Japanese policy placed control over the Co-Prosperity Sphere in military hands, but both the Army and the Navy had areas to govern, and there was no agreement between the two branches of service over how they should be governed. For that matter, policy differences were common even within the territories run by either of the services. In November, 1942, Tojo created a Greater East Asia ministry in the government to bring some coordination to Japan’s administrative chaos, but this effort served mainly to enhance the perception of Asian cooperation. Ultimately, the enhanced perception was largely limited to the Japanese population; the populations of occupied territories saw clearly the differences between official policy and real practice. A year later, in November 1943, Tojo called a Greater East Asia Conference, drawing together the nominal leaders of the territories under Japanese control. Japan still held its Greater East Asian Co-Prosperity Sphere at that time, but it was clear that a concerted attack was coming, and Tojo had hoped to inspire the local populations to resist Allied invasion. This effort proved ineffectual.

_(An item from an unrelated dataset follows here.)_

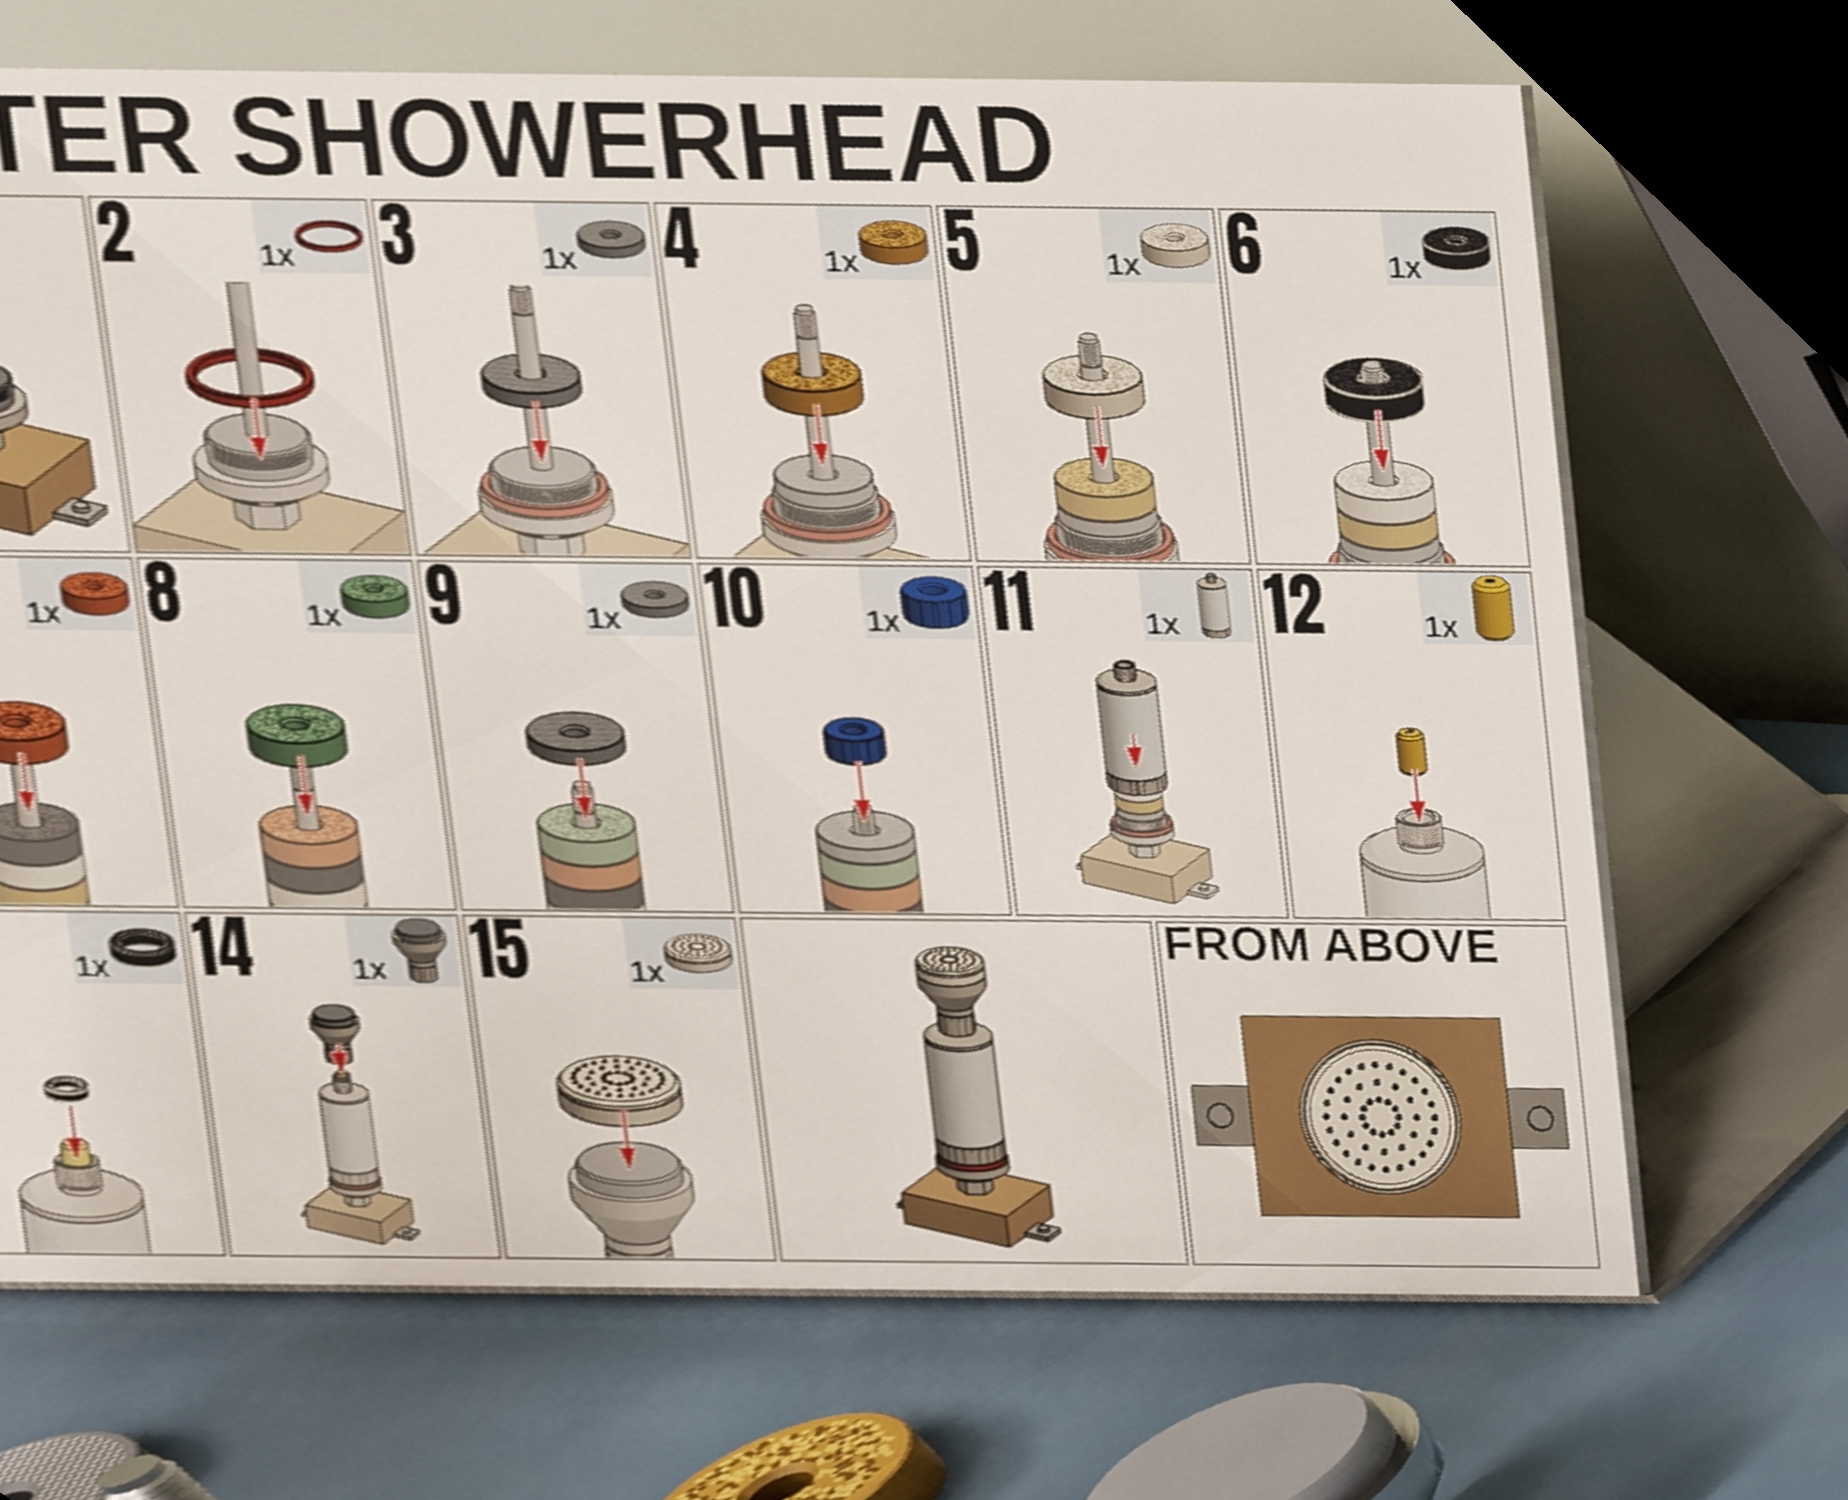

In much of the Co-Prosperity Sphere, shortages and other forms of economic hardship came long before American armed forces. Inconsistent policies from one territory to the next exacerbated the perception that the Sphere was a sham, and resistance efforts grew, giving the Japanese the opposite of what they had hoped to engender. In the end, it provided Japan with little more than the raw materials it needed; the dream of Asian unity centered around Japan proved to be a fiction, although it did offer the Japanese a veneer of high-mindedness in a long and difficult war.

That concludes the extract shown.